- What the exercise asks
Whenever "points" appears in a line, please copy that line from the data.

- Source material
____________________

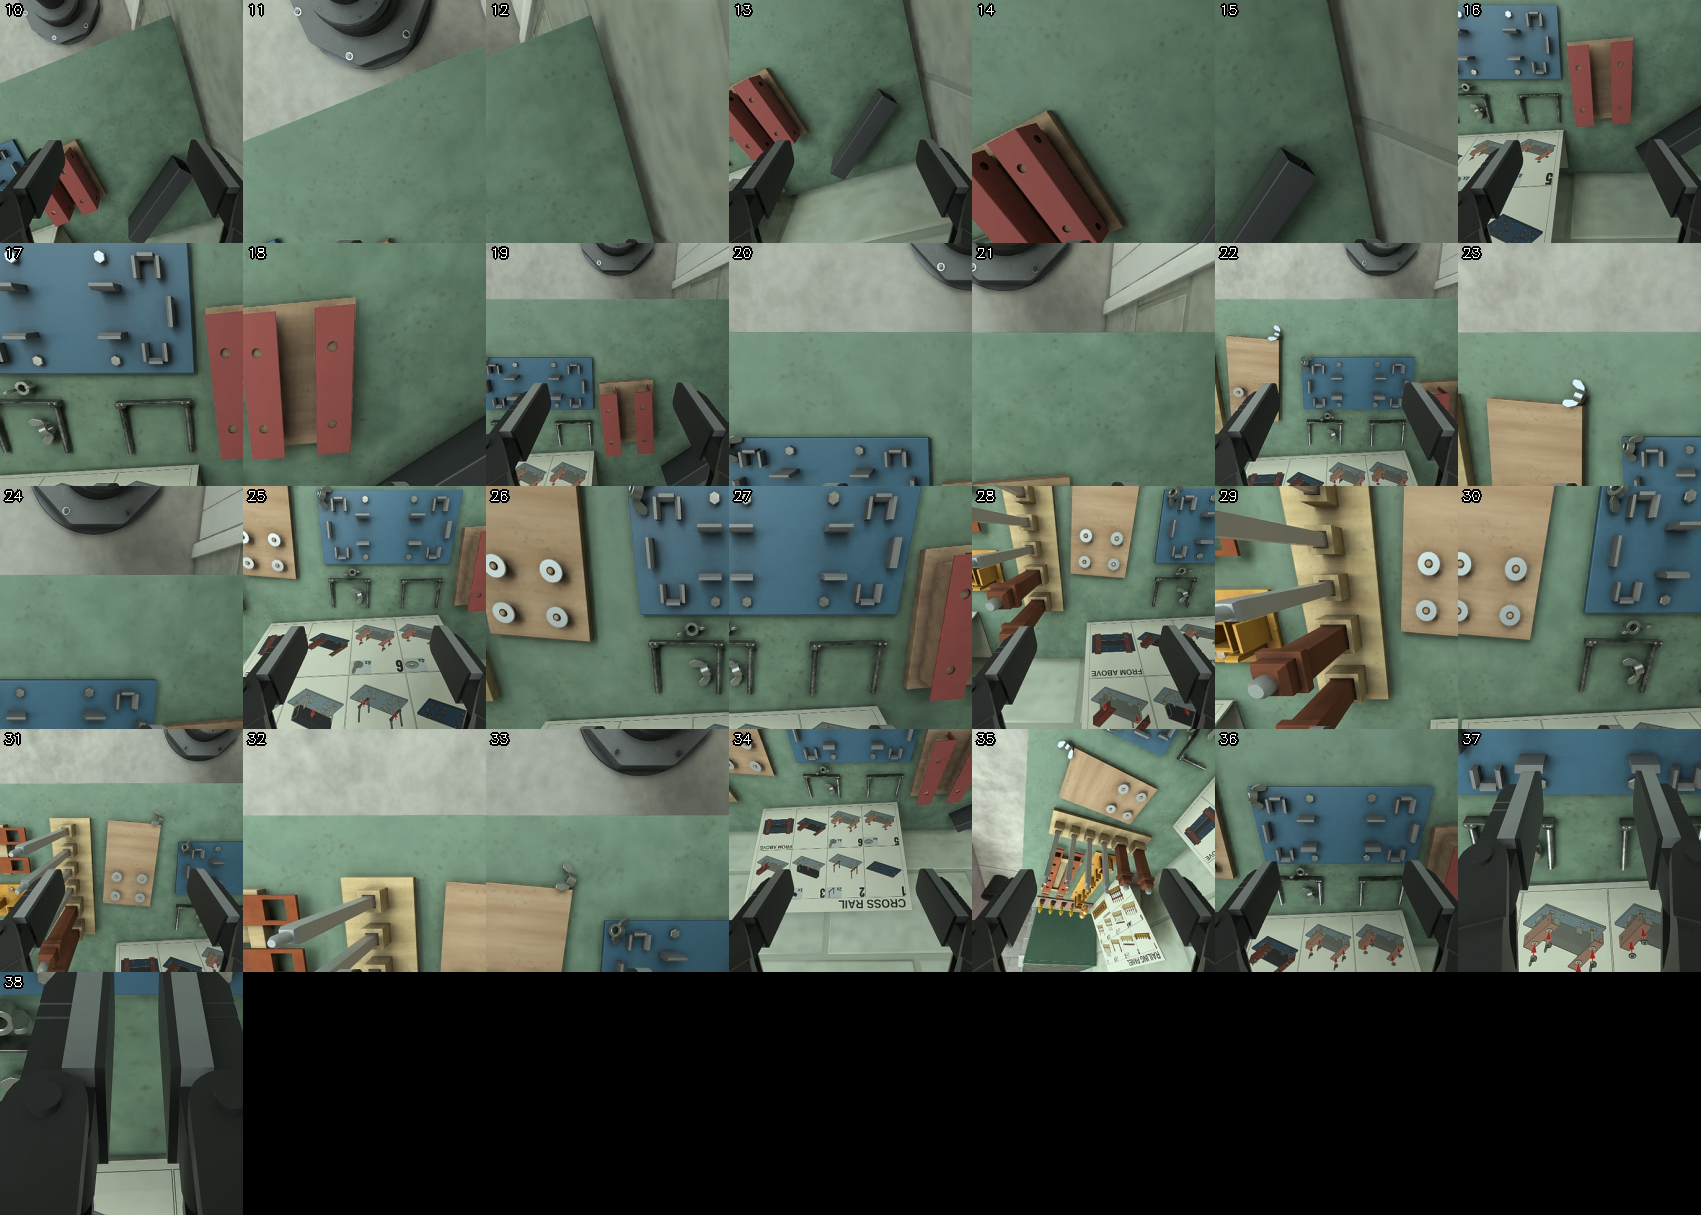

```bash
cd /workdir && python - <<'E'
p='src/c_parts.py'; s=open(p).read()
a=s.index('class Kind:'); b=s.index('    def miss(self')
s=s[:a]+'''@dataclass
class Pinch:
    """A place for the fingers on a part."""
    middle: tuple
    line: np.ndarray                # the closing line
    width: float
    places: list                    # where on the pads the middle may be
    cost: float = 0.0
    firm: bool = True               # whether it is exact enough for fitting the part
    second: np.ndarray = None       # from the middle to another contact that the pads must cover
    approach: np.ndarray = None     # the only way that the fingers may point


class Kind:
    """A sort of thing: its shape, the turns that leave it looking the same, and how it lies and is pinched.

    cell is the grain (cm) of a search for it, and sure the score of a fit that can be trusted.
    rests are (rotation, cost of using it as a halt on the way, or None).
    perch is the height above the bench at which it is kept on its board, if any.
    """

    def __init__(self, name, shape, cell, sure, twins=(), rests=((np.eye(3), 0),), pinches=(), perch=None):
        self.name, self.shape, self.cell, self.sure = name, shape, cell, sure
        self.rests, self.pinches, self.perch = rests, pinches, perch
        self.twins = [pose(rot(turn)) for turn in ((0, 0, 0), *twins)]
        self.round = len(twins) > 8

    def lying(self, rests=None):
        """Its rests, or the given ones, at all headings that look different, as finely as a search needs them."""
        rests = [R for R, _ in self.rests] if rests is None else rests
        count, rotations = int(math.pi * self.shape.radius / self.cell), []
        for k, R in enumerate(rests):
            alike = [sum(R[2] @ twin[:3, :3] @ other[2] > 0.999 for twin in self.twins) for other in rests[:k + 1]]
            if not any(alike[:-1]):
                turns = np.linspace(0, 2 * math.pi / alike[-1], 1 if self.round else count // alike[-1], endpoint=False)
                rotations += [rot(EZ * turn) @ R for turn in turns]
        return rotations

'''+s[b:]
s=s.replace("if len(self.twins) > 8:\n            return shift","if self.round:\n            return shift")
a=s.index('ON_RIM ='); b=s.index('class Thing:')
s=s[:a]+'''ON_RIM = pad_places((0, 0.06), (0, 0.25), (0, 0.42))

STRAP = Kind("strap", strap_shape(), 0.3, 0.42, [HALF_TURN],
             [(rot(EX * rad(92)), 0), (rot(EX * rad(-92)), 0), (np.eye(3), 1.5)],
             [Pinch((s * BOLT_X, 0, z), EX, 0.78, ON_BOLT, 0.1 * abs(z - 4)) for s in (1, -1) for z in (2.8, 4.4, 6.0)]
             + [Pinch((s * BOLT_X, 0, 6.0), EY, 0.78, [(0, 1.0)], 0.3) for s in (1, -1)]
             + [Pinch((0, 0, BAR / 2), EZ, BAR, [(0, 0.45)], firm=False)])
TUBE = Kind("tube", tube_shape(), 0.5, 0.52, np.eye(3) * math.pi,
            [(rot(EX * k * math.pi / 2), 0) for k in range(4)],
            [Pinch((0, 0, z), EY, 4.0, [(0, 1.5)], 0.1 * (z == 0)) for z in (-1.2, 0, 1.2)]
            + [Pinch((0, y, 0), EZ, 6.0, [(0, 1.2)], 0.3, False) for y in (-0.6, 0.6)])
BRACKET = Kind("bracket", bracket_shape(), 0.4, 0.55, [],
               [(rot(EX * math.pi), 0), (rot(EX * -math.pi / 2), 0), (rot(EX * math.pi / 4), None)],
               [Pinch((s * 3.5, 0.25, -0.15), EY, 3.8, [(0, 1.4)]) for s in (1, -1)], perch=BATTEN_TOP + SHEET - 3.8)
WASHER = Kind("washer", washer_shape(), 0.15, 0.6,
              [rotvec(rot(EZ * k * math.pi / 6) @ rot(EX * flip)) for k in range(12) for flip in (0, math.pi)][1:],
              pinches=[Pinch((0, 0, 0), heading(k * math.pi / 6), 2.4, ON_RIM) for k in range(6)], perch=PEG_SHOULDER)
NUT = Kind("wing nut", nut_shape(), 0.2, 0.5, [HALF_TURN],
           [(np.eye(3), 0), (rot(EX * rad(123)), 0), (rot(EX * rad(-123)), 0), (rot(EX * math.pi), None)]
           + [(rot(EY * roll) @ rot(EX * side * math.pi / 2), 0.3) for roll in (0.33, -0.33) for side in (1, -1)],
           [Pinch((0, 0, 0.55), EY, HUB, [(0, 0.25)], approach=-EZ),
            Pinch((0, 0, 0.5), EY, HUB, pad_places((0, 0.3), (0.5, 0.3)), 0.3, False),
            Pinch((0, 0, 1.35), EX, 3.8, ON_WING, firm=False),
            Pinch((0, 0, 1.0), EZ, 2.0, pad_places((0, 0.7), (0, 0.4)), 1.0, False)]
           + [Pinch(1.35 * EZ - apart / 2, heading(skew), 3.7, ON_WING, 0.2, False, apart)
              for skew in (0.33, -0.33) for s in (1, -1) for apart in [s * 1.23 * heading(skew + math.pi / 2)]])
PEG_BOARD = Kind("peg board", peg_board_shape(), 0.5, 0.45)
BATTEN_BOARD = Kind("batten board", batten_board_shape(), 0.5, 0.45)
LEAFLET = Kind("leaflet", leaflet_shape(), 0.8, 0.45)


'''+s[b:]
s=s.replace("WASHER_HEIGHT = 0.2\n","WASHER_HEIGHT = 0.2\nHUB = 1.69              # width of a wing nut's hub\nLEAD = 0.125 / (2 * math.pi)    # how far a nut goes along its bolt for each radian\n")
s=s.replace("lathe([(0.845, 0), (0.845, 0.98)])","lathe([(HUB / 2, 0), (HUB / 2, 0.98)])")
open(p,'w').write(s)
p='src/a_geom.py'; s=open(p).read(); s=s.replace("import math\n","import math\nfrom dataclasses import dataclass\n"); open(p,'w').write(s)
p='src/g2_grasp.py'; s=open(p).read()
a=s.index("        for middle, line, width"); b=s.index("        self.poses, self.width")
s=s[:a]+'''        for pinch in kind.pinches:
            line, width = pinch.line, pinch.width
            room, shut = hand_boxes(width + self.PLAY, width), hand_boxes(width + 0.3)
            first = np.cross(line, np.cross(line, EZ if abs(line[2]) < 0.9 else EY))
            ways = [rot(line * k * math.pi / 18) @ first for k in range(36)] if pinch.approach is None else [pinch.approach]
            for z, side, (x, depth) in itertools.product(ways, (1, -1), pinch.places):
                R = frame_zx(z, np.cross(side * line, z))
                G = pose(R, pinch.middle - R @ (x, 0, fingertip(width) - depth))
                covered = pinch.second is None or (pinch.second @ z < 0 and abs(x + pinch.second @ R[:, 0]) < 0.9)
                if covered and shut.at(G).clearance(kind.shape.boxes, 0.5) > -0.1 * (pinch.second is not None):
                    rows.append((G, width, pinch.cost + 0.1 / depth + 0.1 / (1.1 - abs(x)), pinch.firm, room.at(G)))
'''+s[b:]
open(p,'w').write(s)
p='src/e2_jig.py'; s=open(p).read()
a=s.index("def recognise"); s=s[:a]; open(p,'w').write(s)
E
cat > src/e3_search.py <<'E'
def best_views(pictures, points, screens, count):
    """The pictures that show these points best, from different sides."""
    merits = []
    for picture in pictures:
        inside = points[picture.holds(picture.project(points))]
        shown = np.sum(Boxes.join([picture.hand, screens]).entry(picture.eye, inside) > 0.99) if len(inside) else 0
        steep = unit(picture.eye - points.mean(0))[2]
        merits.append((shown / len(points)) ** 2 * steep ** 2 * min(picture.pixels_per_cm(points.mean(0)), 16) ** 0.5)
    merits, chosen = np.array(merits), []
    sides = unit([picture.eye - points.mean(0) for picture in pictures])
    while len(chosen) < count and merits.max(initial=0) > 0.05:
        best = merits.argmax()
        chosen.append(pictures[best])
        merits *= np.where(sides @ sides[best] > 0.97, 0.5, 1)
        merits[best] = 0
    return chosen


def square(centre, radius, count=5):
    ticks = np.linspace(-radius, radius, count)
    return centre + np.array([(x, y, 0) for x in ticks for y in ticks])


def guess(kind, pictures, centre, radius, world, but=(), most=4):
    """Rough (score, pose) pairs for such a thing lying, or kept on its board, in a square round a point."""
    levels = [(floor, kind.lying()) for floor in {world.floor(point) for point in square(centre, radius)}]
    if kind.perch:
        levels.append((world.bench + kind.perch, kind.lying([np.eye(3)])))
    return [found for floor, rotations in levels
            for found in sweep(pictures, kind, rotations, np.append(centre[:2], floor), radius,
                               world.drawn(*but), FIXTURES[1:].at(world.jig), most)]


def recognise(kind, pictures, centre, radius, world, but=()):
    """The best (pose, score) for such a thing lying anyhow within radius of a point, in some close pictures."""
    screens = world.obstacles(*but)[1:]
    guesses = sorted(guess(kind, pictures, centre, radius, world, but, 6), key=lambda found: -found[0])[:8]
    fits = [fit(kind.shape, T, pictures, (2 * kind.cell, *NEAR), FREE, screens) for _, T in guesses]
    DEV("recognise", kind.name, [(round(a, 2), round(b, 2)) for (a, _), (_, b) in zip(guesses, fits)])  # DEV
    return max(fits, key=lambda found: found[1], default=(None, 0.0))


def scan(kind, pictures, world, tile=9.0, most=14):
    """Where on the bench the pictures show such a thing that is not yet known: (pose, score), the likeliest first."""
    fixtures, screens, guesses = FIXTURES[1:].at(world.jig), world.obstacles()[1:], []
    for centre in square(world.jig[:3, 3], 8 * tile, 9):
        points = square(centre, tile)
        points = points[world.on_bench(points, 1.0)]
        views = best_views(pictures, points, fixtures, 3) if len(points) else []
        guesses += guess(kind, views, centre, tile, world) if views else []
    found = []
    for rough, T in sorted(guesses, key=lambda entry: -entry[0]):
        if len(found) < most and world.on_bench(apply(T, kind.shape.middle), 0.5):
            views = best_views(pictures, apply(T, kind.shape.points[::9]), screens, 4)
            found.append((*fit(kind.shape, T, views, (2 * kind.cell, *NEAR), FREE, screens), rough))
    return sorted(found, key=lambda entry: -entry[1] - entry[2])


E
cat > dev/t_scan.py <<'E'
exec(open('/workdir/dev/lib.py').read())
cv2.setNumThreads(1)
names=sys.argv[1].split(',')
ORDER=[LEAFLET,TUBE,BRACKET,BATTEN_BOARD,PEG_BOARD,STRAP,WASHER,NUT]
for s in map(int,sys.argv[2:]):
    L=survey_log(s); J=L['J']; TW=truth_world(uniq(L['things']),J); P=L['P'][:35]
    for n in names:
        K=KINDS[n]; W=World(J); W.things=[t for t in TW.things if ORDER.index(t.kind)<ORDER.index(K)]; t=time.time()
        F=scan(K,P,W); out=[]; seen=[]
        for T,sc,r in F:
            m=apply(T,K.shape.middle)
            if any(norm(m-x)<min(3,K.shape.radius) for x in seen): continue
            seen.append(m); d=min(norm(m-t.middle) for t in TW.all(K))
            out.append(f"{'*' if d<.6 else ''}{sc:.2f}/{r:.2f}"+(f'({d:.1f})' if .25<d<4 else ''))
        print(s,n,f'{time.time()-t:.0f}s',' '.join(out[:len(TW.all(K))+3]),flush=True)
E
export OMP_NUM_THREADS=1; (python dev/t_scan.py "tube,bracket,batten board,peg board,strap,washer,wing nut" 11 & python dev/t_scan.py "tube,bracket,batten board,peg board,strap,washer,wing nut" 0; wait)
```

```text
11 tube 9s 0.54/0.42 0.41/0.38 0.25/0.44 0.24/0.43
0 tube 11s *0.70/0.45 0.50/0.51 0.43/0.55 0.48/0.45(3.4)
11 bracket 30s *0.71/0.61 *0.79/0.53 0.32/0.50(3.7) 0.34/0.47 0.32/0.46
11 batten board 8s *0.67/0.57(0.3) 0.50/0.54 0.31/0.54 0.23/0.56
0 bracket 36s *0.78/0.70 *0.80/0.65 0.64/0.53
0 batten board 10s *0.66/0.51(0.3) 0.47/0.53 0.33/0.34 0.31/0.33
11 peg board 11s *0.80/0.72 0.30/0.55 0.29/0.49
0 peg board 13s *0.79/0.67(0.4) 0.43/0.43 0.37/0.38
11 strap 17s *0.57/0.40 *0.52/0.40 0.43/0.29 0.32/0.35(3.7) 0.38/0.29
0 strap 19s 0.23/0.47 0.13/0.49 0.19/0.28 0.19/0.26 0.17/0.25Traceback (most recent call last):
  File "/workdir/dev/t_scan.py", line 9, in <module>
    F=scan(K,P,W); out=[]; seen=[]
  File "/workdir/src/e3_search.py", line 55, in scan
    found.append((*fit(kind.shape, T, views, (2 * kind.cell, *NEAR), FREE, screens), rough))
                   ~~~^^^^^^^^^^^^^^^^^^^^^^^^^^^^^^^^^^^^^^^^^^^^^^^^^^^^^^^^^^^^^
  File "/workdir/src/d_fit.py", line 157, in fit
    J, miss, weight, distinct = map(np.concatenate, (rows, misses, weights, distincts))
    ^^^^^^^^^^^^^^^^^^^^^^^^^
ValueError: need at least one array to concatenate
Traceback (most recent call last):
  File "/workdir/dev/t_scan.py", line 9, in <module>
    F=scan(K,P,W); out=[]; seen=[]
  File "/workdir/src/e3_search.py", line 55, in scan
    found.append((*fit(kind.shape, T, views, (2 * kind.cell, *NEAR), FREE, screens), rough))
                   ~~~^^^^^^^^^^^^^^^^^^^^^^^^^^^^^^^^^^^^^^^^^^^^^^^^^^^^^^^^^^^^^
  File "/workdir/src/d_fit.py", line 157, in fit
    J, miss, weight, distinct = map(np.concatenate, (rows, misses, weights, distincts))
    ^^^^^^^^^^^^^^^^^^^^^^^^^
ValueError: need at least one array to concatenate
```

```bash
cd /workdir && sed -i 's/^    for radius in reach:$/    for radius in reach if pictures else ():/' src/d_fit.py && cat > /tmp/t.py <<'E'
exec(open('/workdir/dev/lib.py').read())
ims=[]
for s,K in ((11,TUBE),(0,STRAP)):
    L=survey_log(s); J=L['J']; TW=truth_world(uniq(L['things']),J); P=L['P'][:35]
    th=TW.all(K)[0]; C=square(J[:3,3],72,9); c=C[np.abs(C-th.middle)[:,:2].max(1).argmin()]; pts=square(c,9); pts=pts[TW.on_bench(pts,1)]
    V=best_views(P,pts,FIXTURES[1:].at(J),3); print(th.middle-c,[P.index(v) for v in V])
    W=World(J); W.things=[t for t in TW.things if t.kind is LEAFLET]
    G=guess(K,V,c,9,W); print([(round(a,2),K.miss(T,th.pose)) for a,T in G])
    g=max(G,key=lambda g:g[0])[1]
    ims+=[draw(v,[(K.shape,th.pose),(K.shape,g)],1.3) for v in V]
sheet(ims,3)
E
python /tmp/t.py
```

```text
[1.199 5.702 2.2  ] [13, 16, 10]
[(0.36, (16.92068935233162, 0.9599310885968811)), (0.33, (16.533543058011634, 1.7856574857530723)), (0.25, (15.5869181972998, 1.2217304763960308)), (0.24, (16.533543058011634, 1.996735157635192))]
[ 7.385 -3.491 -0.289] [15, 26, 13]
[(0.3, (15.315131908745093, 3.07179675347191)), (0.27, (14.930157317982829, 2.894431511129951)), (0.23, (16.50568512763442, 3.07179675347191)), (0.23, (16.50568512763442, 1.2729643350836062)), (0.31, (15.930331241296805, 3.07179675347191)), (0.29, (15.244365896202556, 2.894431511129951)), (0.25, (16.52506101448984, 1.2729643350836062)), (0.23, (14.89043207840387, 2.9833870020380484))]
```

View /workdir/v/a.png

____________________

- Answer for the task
def best_views(pictures, points, screens, count):
    """The pictures that show these points best, from different sides."""
        inside = points[picture.holds(picture.project(points))]
        steep = unit(picture.eye - points.mean(0))[2]
        merits.append((shown / len(points)) ** 2 * steep ** 2 * min(picture.pixels_per_cm(points.mean(0)), 16) ** 0.5)
    sides = unit([picture.eye - points.mean(0) for picture in pictures])
        points = square(centre, tile)
        points = points[world.on_bench(points, 1.0)]
        views = best_views(pictures, points, fixtures, 3) if len(points) else []
            views = best_views(pictures, apply(T, kind.shape.points[::9]), screens, 4)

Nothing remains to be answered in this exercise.